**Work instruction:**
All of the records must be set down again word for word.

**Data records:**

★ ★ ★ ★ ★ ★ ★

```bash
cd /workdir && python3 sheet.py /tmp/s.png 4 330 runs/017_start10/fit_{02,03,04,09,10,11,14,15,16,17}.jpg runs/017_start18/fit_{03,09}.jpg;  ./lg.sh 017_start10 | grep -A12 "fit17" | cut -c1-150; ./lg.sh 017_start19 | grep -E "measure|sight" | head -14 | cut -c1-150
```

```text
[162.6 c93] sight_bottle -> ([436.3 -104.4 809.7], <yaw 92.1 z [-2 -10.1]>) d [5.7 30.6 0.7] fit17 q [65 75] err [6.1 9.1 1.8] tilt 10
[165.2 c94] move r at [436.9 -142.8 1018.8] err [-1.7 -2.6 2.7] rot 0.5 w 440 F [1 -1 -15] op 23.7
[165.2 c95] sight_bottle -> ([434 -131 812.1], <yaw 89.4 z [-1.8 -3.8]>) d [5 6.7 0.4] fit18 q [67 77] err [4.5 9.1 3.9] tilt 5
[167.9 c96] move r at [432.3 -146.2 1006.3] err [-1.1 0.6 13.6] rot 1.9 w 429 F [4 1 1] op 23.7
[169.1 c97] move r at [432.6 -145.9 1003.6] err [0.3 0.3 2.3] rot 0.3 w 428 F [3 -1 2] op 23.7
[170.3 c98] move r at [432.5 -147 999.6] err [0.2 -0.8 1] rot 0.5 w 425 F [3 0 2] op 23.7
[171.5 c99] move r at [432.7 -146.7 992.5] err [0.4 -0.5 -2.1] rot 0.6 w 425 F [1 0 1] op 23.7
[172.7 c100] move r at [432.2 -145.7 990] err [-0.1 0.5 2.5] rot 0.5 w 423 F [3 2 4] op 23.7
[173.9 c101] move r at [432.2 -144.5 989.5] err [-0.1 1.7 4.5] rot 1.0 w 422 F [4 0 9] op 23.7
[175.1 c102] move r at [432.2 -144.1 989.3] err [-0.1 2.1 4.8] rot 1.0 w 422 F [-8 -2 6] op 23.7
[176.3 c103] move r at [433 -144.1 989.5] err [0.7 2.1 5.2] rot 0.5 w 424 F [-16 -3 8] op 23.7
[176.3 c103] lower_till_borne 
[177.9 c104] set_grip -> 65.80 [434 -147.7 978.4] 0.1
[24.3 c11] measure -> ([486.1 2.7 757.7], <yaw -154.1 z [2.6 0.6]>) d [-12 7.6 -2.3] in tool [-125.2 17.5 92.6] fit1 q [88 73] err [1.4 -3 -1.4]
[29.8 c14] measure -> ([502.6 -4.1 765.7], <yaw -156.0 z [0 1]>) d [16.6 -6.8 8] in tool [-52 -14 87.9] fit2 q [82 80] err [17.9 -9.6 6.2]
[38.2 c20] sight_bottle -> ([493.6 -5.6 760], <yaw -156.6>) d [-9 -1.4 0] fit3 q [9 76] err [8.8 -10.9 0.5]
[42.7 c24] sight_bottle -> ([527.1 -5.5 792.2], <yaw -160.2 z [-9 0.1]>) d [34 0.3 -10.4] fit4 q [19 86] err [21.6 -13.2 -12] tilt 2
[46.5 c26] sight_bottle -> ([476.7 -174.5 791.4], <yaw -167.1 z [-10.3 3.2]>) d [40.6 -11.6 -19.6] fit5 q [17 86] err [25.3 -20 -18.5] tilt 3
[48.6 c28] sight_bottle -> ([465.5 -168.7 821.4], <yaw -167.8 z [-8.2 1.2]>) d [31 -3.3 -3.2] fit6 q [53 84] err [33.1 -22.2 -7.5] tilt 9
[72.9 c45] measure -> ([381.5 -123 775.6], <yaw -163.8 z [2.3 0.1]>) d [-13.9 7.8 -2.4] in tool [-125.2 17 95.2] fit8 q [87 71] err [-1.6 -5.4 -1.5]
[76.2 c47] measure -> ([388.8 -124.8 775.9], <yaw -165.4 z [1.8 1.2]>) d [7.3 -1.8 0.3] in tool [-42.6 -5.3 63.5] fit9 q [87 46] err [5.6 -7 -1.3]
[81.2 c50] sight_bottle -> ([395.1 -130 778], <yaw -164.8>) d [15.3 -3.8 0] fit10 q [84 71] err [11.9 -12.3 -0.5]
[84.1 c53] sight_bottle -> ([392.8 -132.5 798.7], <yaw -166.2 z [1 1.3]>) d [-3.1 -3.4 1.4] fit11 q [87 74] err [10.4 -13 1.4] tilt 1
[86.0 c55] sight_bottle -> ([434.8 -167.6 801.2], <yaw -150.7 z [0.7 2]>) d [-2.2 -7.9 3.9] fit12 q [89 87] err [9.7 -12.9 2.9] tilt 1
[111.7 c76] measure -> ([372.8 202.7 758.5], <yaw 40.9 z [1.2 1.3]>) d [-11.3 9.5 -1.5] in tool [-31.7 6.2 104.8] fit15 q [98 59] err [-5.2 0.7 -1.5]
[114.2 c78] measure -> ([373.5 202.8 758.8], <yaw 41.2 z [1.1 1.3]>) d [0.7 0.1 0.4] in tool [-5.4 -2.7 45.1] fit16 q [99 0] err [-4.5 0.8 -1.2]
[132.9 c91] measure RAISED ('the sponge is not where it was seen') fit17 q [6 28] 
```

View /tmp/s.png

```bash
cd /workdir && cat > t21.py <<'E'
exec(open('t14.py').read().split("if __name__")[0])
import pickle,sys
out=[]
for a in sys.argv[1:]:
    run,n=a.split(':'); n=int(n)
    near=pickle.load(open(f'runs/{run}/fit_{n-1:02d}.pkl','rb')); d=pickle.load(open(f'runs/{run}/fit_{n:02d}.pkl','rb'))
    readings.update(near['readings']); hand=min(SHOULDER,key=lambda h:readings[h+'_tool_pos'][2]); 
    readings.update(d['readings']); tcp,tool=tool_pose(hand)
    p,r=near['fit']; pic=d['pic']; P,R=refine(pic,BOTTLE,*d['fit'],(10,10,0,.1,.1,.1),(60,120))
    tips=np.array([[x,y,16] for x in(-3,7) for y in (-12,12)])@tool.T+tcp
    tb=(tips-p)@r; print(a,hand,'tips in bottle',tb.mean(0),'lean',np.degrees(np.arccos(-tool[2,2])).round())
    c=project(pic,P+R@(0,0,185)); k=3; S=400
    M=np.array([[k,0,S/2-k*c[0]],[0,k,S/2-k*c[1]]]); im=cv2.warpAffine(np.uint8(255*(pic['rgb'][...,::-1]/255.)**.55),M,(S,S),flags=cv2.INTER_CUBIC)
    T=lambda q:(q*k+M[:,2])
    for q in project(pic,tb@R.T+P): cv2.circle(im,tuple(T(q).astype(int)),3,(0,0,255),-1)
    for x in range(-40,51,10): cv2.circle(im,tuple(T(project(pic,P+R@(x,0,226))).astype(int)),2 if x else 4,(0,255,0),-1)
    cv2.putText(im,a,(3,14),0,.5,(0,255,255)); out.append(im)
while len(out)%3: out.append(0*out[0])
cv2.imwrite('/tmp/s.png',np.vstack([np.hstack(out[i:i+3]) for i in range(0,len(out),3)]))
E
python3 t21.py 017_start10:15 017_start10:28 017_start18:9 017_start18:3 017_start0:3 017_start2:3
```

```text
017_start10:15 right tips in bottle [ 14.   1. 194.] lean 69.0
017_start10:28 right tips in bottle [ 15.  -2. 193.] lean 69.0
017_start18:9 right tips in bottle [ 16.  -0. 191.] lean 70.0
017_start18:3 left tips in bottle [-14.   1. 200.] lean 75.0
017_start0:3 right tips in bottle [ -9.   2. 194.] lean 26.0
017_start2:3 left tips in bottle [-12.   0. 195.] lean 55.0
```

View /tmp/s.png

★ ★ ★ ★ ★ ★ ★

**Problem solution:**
```bash
cd /workdir && python3 sheet.py /tmp/s.png 4 330 runs/017_start10/fit_{02,03,04,09,10,11,14,15,16,17}.jpg runs/017_start18/fit_{03,09}.jpg;  ./lg.sh 017_start10 | grep -A12 "fit17" | cut -c1-150; ./lg.sh 017_start19 | grep -E "measure|sight" | head -14 | cut -c1-150
```

```text
[162.6 c93] sight_bottle -> ([436.3 -104.4 809.7], <yaw 92.1 z [-2 -10.1]>) d [5.7 30.6 0.7] fit17 q [65 75] err [6.1 9.1 1.8] tilt 10
[165.2 c94] move r at [436.9 -142.8 1018.8] err [-1.7 -2.6 2.7] rot 0.5 w 440 F [1 -1 -15] op 23.7
[165.2 c95] sight_bottle -> ([434 -131 812.1], <yaw 89.4 z [-1.8 -3.8]>) d [5 6.7 0.4] fit18 q [67 77] err [4.5 9.1 3.9] tilt 5
[167.9 c96] move r at [432.3 -146.2 1006.3] err [-1.1 0.6 13.6] rot 1.9 w 429 F [4 1 1] op 23.7
[169.1 c97] move r at [432.6 -145.9 1003.6] err [0.3 0.3 2.3] rot 0.3 w 428 F [3 -1 2] op 23.7
[170.3 c98] move r at [432.5 -147 999.6] err [0.2 -0.8 1] rot 0.5 w 425 F [3 0 2] op 23.7
[171.5 c99] move r at [432.7 -146.7 992.5] err [0.4 -0.5 -2.1] rot 0.6 w 425 F [1 0 1] op 23.7
[172.7 c100] move r at [432.2 -145.7 990] err [-0.1 0.5 2.5] rot 0.5 w 423 F [3 2 4] op 23.7
[173.9 c101] move r at [432.2 -144.5 989.5] err [-0.1 1.7 4.5] rot 1.0 w 422 F [4 0 9] op 23.7
[175.1 c102] move r at [432.2 -144.1 989.3] err [-0.1 2.1 4.8] rot 1.0 w 422 F [-8 -2 6] op 23.7
[176.3 c103] move r at [433 -144.1 989.5] err [0.7 2.1 5.2] rot 0.5 w 424 F [-16 -3 8] op 23.7
[176.3 c103] lower_till_borne 
[177.9 c104] set_grip -> 65.80 [434 -147.7 978.4] 0.1
[24.3 c11] measure -> ([486.1 2.7 757.7], <yaw -154.1 z [2.6 0.6]>) d [-12 7.6 -2.3] in tool [-125.2 17.5 92.6] fit1 q [88 73] err [1.4 -3 -1.4]
[29.8 c14] measure -> ([502.6 -4.1 765.7], <yaw -156.0 z [0 1]>) d [16.6 -6.8 8] in tool [-52 -14 87.9] fit2 q [82 80] err [17.9 -9.6 6.2]
[38.2 c20] sight_bottle -> ([493.6 -5.6 760], <yaw -156.6>) d [-9 -1.4 0] fit3 q [9 76] err [8.8 -10.9 0.5]
[42.7 c24] sight_bottle -> ([527.1 -5.5 792.2], <yaw -160.2 z [-9 0.1]>) d [34 0.3 -10.4] fit4 q [19 86] err [21.6 -13.2 -12] tilt 2
[46.5 c26] sight_bottle -> ([476.7 -174.5 791.4], <yaw -167.1 z [-10.3 3.2]>) d [40.6 -11.6 -19.6] fit5 q [17 86] err [25.3 -20 -18.5] tilt 3
[48.6 c28] sight_bottle -> ([465.5 -168.7 821.4], <yaw -167.8 z [-8.2 1.2]>) d [31 -3.3 -3.2] fit6 q [53 84] err [33.1 -22.2 -7.5] tilt 9
[72.9 c45] measure -> ([381.5 -123 775.6], <yaw -163.8 z [2.3 0.1]>) d [-13.9 7.8 -2.4] in tool [-125.2 17 95.2] fit8 q [87 71] err [-1.6 -5.4 -1.5]
[76.2 c47] measure -> ([388.8 -124.8 775.9], <yaw -165.4 z [1.8 1.2]>) d [7.3 -1.8 0.3] in tool [-42.6 -5.3 63.5] fit9 q [87 46] err [5.6 -7 -1.3]
[81.2 c50] sight_bottle -> ([395.1 -130 778], <yaw -164.8>) d [15.3 -3.8 0] fit10 q [84 71] err [11.9 -12.3 -0.5]
[84.1 c53] sight_bottle -> ([392.8 -132.5 798.7], <yaw -166.2 z [1 1.3]>) d [-3.1 -3.4 1.4] fit11 q [87 74] err [10.4 -13 1.4] tilt 1
[86.0 c55] sight_bottle -> ([434.8 -167.6 801.2], <yaw -150.7 z [0.7 2]>) d [-2.2 -7.9 3.9] fit12 q [89 87] err [9.7 -12.9 2.9] tilt 1
[111.7 c76] measure -> ([372.8 202.7 758.5], <yaw 40.9 z [1.2 1.3]>) d [-11.3 9.5 -1.5] in tool [-31.7 6.2 104.8] fit15 q [98 59] err [-5.2 0.7 -1.5]
[114.2 c78] measure -> ([373.5 202.8 758.8], <yaw 41.2 z [1.1 1.3]>) d [0.7 0.1 0.4] in tool [-5.4 -2.7 45.1] fit16 q [99 0] err [-4.5 0.8 -1.2]
[132.9 c91] measure RAISED ('the sponge is not where it was seen') fit17 q [6 28] 
```

View /tmp/s.png

```bash
cd /workdir && cat > t21.py <<'E'
exec(open('t14.py').read().split("if __name__")[0])
import pickle,sys
out=[]
for a in sys.argv[1:]:
    run,n=a.split(':'); n=int(n)
    near=pickle.load(open(f'runs/{run}/fit_{n-1:02d}.pkl','rb')); d=pickle.load(open(f'runs/{run}/fit_{n:02d}.pkl','rb'))
    readings.update(near['readings']); hand=min(SHOULDER,key=lambda h:readings[h+'_tool_pos'][2]); 
    readings.update(d['readings']); tcp,tool=tool_pose(hand)
    p,r=near['fit']; pic=d['pic']; P,R=refine(pic,BOTTLE,*d['fit'],(10,10,0,.1,.1,.1),(60,120))
    tips=np.array([[x,y,16] for x in(-3,7) for y in (-12,12)])@tool.T+tcp
    tb=(tips-p)@r; print(a,hand,'tips in bottle',tb.mean(0),'lean',np.degrees(np.arccos(-tool[2,2])).round())
    c=project(pic,P+R@(0,0,185)); k=3; S=400
    M=np.array([[k,0,S/2-k*c[0]],[0,k,S/2-k*c[1]]]); im=cv2.warpAffine(np.uint8(255*(pic['rgb'][...,::-1]/255.)**.55),M,(S,S),flags=cv2.INTER_CUBIC)
    T=lambda q:(q*k+M[:,2])
    for q in project(pic,tb@R.T+P): cv2.circle(im,tuple(T(q).astype(int)),3,(0,0,255),-1)
    for x in range(-40,51,10): cv2.circle(im,tuple(T(project(pic,P+R@(x,0,226))).astype(int)),2 if x else 4,(0,255,0),-1)
    cv2.putText(im,a,(3,14),0,.5,(0,255,255)); out.append(im)
while len(out)%3: out.append(0*out[0])
cv2.imwrite('/tmp/s.png',np.vstack([np.hstack(out[i:i+3]) for i in range(0,len(out),3)]))
E
python3 t21.py 017_start10:15 017_start10:28 017_start18:9 017_start18:3 017_start0:3 017_start2:3
```

```text
017_start10:15 right tips in bottle [ 14.   1. 194.] lean 69.0
017_start10:28 right tips in bottle [ 15.  -2. 193.] lean 69.0
017_start18:9 right tips in bottle [ 16.  -0. 191.] lean 70.0
017_start18:3 left tips in bottle [-14.   1. 200.] lean 75.0
017_start0:3 right tips in bottle [ -9.   2. 194.] lean 26.0
017_start2:3 left tips in bottle [-12.   0. 195.] lean 55.0
```

View /tmp/s.png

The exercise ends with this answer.